Another detail is that dual citizens cannot be used in combat should conflict break out between Sweden and the other country they are also a citizen of. Again, per the Swedish Armed Forces communication department: 

"A soldier with dual citizenship cannot be used in combat in the event of a conflict between the two countries."


But what impact could serving for Sweden have on your dual nationality? One question asked in a number of expat or immigrant Facebook groups is whether dual citizens who hold Swedish and American citizenship, for example, could lose their American citizenship if they do Swedish compulsory military service.

The Local contacted the US Embassy in Stockholm to clarify that question, and it referred us to this guidance from the State Department website. It states that revocation of US citizenship could be provoked in certain instances of serving in a foreign military, but that is only the case if the other country is at war with the US:

"Military service in foreign countries usually does not cause loss of nationality since an intention to relinquish nationality normally is lacking. The Department has established an administrative presumption that a person serving in the armed forces of a foreign state not engaged in hostilities against the United States does not have the intention to relinquish nationality."

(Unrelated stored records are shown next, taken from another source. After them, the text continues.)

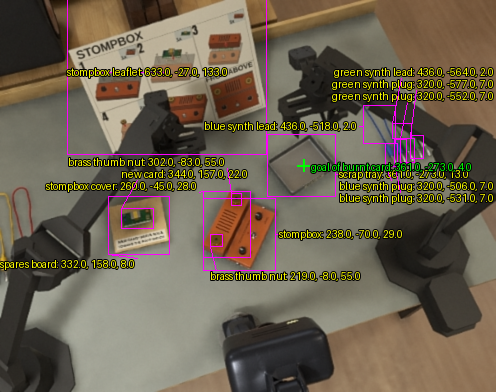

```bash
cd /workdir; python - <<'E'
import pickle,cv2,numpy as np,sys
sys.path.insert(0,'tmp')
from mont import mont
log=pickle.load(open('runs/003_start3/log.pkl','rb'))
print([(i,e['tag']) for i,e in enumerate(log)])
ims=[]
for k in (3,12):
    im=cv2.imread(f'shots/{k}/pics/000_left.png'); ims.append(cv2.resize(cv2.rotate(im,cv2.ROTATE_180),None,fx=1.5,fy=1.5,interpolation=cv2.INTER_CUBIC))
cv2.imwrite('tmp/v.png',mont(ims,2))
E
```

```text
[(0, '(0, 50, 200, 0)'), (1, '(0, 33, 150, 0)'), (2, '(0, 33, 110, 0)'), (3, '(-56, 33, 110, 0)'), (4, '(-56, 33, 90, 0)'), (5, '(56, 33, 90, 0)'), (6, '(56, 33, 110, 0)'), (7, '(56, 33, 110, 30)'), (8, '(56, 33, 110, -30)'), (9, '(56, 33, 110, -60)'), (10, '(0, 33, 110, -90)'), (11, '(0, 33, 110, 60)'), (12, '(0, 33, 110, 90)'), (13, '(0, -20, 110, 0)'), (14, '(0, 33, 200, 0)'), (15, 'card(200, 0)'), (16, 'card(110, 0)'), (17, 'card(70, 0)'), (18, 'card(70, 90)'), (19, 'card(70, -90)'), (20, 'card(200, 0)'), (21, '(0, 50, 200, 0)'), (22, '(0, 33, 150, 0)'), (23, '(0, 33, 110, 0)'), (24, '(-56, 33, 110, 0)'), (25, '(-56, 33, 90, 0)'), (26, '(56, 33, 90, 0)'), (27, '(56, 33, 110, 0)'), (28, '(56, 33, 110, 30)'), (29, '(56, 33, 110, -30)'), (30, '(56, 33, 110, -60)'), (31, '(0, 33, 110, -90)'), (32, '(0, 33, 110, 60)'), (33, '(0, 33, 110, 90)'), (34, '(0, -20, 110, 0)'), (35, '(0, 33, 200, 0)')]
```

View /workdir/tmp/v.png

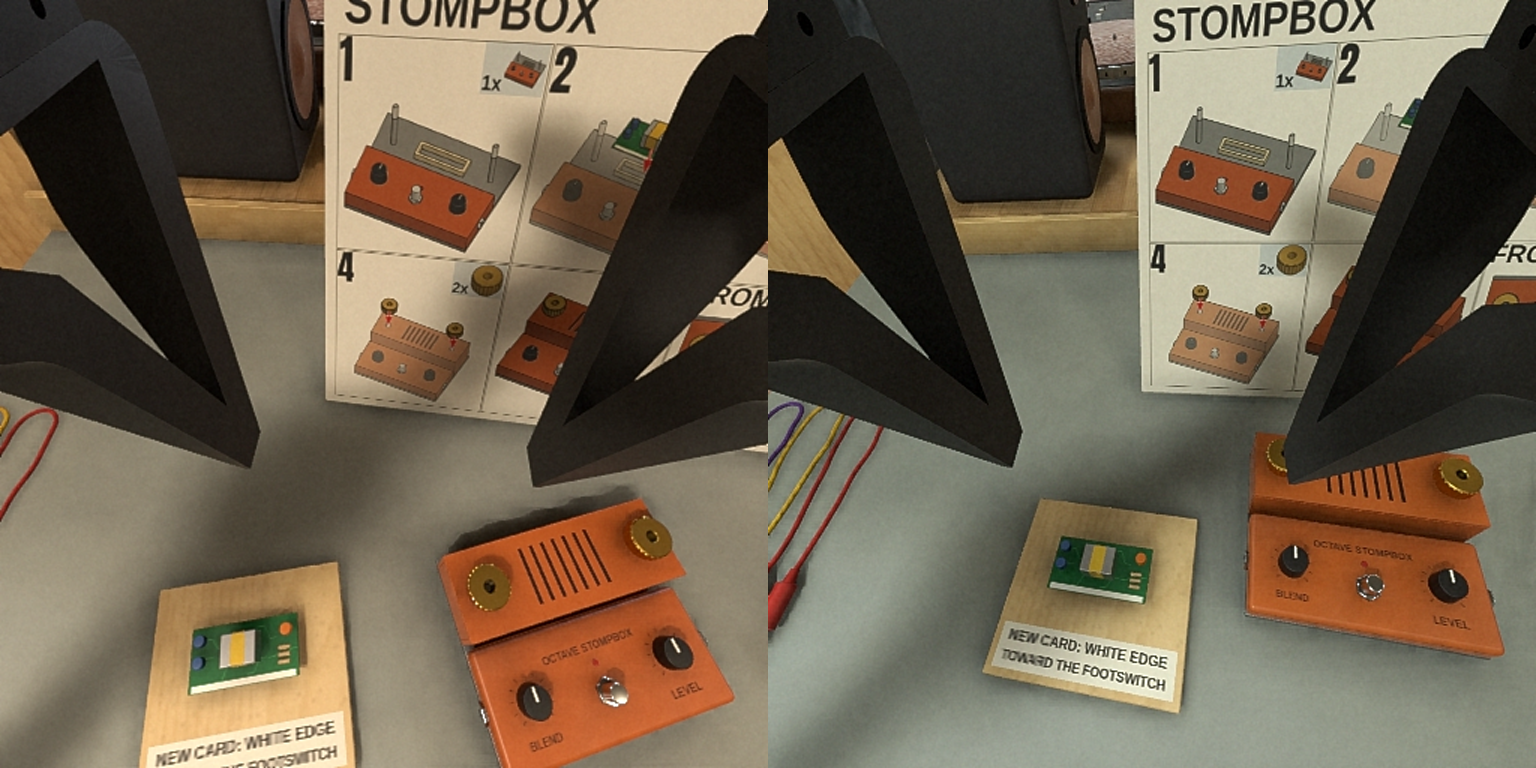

So unless Sweden goes to war with the US, your dual US-Swedish citizenship won't be impacted by doing military service for Sweden.

For Australia, it's a similar deal. If you're not fighting for a foreign country at war with Australia or a declared terrorist organisation, you’re not going to lose your citizenship. The UK follows similar rules. As does Canada. And Italy.


In France, only those who have acquired French citizenship and have been convicted of treason or terrorism can be stripped of it. In Brazil, doing national service for another country is not a cause for losing Brazilian citizenship. 

In New Zealand, a citizen can only lose their citizenship if they have it removed by order of the Minister of Internal Affairs, with the main reason for such an order to be issued being acting against the interests of New Zealand.

To state the obvious, we haven't covered every nation in the world, so it's worth checking with the relevant embassy to be sure - and many countries don't allow dual citizenship in the first place - but the rule of thumb for the ones we have checked is that as long as Sweden isn't at war with the other nation you're a citizen of, being drafted by Sweden won't impact your dual citizenship.